Sie helfen, Ressourcen effizienter einzusetzen, unnötige Bürokratie zu reduzieren und spätere Folgekosten zu vermeiden, zum Beispiel durch kluge Investitionen in Prävention, Bildung oder Digitalisierung. Das antizyklische Agieren während der letzten Doppelhaushalte hat dazu beigetragen, die Folgen von Corona und Ukraine-Krieg zu bewältigen, Wirtschaft und Gesellschaft zu stabilisieren und damit auch Einnahmen zu sichern.“
Eine nachhaltige Haushaltspolitik habe für die Bündnisgrünen einen hohen Wert, so Peter. „Unsere Fraktion hat frühzeitig eine strategische Priorisierung von Investitionen angemahnt. Regelmäßig haben wir uns gegen überteuerte Projekte gewendet und finanziellen Schaden von der Stadt abgewendet. Erinnert sei an die knappe Ablehnung des Investorenmodells der Stadtbau-AG für die Grundschule an der Kurt-Eisner-Schule in 2021, die zu zig Millionen Mehrkosten geführt hätte und der AfD, CDU und Herr Morlok zugestimmt hatten.“
Wenn Kürzungen ans Eingemachte gehen
Und auch die finanzpolitische Sprecherin der Grünen-Fraktion, Sylvia Herbst-Weckel, sieht die Positionen von CDU und AfD im Stadtrat kritisch. Denn die hätten zwar gern mit der Kettensäge gespart – aber genau da, wo es die Schwächeren in der Stadt getroffen hätte.
„Es ist richtig, dass sich in den vergangenen Haushaltsbeschlüssen die zusätzlich vom Stadtrat vorgenommenen Ausgaben und Einnahmen nicht die Waage gehalten haben.
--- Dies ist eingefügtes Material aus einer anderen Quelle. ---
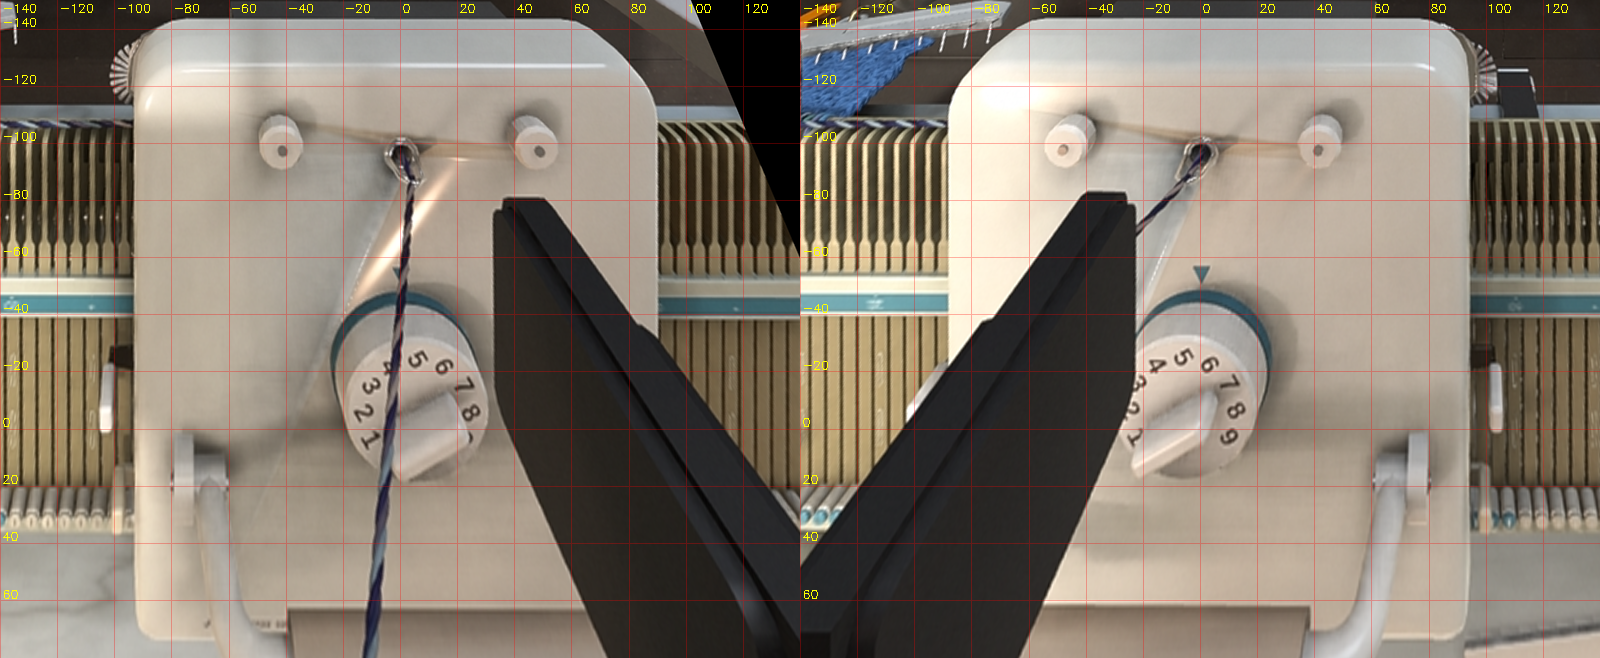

Dennoch muss man sagen, dass unsere Fraktion, wie andere auch, Deckungsvorschläge zu ihren jeweiligen Haushaltsanträgen unterbreitet haben“, erklärt Sylvia Herbst-Weckel.
„Nur waren diese im überwiegenden Fall nicht mehrheitsfähig, da sie entweder zu tiefen Einschnitten in Kultur, Klimaschutz oder Sozialem geführt hätten, wie etwa von CDU und AfD vorgeschlagen, oder eben da sie schon seitens der Verwaltung, aus uns bis heute unverständlichen Gründen, abgelehnt wurden, wie etwa die Einführung einer Verpackungssteuer oder die Ausweitung der Parkraumbewirtschaftung und des Bewohnerparkens. Hier braucht es endlich mehr Mut und Entschlossenheit, Einnahmeverbesserungen mit Lenkungspotenzial voranzubringen.“
Gemeinsam formulieren sie ihren Anspruch so: „Wer Haushaltsanträge infrage stellt und als Ursache einer Haushaltsschieflage benennt, setzt demokratische Prinzipien aufs Spiel und trägt zu einer weiteren Spaltung der Gesellschaft bei. Wir können nur warnen vor Erzählungen, die demokratische Prozesse oder zivilgesellschaftliches Engagement delegitimieren und rufen alle zur Vernunft auf.
Alle an den Debatten und Verfahren Beteiligten sollten zur Sachlichkeit zurückkehren und die tatsächlichen Probleme mit demokratischen Prinzipien lösen. Wir hoffen, dass die gemeinschaftlich und mit Blick in die Zukunft gerichteten Beschlüsse zum Klimaschutz und zur Klimafolgenanpassung nicht permanent infrage gestellt werden, sondern als zwingende Notwendigkeit der Zukunftsfähigkeit unserer Stadt anerkannt werden.
Gerade in einer Haushaltskrise kommt es darauf an, zielgerichtet, differenziert und innovativ zu handeln, statt pauschal zu kürzen oder populistische Verkürzungen zu bedienen. Demokratie heißt, innerhalb begrenzter Mittel kluge Prioritäten zu setzen, damit Leipzig handlungsfähig bleibt und nicht an Zukunftsthemen spart. Politisches Engagement ist nicht das Problem, sondern Teil der Lösung.”